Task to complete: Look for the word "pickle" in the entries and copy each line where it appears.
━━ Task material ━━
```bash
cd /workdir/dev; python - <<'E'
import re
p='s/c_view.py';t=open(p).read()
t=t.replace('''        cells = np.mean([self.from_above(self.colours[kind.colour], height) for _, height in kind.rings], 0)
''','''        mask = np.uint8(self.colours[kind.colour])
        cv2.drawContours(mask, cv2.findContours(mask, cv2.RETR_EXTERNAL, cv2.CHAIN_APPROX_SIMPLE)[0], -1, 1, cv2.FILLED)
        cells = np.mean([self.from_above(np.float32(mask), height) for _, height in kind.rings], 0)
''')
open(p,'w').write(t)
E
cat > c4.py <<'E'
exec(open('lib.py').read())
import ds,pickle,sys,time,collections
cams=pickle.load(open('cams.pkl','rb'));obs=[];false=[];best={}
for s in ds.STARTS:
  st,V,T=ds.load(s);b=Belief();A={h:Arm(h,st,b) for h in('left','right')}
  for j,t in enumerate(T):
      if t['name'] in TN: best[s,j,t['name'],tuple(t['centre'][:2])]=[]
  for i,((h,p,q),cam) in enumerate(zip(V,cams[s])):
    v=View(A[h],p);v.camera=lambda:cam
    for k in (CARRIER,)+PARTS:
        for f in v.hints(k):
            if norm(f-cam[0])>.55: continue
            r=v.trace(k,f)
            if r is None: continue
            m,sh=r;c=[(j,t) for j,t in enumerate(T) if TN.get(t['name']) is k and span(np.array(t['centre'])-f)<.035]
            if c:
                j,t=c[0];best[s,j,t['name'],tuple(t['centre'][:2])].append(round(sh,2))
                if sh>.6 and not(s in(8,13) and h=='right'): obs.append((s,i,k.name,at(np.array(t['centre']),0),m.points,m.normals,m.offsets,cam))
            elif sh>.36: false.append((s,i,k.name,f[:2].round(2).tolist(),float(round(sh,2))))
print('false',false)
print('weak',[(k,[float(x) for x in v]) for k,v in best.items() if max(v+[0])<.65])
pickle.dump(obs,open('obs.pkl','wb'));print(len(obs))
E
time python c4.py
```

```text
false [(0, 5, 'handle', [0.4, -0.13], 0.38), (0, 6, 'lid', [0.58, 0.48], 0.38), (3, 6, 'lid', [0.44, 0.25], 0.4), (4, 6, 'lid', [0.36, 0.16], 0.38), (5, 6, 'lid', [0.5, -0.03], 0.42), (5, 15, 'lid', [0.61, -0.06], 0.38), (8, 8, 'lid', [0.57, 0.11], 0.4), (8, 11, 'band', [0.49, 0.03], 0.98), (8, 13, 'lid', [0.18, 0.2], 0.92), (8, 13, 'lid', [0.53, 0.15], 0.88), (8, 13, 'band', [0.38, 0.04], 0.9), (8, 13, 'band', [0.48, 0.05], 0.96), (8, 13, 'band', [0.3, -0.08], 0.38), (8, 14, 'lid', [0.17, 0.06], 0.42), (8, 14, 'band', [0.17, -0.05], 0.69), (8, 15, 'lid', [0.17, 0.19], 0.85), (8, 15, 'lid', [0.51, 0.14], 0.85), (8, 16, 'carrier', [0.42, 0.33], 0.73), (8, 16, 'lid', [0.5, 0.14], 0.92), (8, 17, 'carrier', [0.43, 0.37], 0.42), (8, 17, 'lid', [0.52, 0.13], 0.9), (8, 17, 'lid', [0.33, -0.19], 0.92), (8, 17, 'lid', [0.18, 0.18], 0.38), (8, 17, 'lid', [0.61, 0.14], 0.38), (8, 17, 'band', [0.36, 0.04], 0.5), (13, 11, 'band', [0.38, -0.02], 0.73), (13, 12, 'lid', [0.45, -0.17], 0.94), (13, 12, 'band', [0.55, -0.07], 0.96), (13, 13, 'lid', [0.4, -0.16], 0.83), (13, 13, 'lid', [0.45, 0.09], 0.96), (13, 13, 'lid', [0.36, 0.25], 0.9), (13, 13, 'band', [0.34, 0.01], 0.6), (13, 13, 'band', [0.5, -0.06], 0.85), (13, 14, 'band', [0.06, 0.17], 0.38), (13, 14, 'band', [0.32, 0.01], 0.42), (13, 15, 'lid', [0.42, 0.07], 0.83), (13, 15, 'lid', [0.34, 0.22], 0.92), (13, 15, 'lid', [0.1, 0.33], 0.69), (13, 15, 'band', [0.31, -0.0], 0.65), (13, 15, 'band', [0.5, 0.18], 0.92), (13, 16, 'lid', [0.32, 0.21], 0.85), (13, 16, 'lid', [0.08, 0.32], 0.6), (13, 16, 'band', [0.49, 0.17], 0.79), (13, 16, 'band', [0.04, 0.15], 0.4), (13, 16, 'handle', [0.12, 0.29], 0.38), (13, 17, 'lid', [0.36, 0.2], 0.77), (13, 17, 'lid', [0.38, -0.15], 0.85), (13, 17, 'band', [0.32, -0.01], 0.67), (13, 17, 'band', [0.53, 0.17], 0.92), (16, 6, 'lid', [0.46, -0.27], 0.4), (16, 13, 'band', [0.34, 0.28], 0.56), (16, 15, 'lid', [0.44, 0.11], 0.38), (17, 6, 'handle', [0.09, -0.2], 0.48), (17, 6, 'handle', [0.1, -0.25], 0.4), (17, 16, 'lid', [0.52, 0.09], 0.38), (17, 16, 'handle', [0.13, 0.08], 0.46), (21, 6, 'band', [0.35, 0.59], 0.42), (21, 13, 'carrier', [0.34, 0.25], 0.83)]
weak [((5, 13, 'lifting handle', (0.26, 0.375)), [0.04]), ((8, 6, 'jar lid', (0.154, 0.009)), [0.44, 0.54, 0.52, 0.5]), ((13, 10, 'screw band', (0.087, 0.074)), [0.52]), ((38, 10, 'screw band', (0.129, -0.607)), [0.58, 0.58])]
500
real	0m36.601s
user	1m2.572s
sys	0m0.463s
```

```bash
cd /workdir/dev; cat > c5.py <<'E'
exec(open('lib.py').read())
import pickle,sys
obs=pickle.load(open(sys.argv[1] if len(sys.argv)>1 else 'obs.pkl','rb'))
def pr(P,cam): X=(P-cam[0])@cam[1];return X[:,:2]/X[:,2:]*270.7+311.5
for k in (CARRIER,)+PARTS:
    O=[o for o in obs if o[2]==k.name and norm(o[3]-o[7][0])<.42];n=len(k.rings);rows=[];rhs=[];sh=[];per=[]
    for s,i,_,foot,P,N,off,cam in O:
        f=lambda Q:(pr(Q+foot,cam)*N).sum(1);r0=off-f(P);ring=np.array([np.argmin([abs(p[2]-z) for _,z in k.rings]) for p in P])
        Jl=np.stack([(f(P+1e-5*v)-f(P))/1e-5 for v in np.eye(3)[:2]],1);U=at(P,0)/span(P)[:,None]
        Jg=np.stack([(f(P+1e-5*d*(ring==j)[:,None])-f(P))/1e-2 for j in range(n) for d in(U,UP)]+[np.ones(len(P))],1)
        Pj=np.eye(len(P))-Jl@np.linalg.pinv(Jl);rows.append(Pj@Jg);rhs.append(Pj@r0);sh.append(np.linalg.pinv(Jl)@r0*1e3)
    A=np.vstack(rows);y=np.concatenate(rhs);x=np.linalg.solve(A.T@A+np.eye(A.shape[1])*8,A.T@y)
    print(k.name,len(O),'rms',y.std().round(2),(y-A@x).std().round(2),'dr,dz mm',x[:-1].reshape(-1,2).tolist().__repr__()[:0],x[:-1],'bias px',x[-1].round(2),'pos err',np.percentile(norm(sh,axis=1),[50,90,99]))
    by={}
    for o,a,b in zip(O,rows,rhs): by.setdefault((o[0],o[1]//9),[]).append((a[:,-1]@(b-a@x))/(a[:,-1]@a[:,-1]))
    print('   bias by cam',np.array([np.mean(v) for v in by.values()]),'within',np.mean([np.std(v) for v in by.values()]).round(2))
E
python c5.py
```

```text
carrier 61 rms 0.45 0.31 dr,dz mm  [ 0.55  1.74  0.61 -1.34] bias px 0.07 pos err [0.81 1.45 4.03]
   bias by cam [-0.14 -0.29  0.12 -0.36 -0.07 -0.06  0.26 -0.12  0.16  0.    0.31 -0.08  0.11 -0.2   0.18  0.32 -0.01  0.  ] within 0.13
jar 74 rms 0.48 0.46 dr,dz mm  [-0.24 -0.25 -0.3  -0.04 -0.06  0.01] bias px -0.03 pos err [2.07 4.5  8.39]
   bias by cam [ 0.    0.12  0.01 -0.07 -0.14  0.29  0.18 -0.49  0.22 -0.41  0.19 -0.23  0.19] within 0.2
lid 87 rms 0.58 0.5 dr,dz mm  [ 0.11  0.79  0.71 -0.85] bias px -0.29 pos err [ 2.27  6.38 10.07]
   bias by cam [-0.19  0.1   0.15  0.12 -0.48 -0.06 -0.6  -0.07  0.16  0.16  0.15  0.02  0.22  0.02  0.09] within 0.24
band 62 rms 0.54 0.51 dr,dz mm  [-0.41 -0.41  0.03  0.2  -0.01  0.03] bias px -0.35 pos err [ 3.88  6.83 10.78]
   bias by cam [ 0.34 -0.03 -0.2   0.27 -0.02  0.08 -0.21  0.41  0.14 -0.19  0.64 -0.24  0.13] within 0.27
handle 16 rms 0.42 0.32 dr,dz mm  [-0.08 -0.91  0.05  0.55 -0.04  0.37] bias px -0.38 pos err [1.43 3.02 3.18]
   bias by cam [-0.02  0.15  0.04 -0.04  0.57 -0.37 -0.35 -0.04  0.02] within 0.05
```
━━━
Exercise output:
import ds,pickle,sys,time,collections
cams=pickle.load(open('cams.pkl','rb'));obs=[];false=[];best={}
pickle.dump(obs,open('obs.pkl','wb'));print(len(obs))
import pickle,sys
obs=pickle.load(open(sys.argv[1] if len(sys.argv)>1 else 'obs.pkl','rb'))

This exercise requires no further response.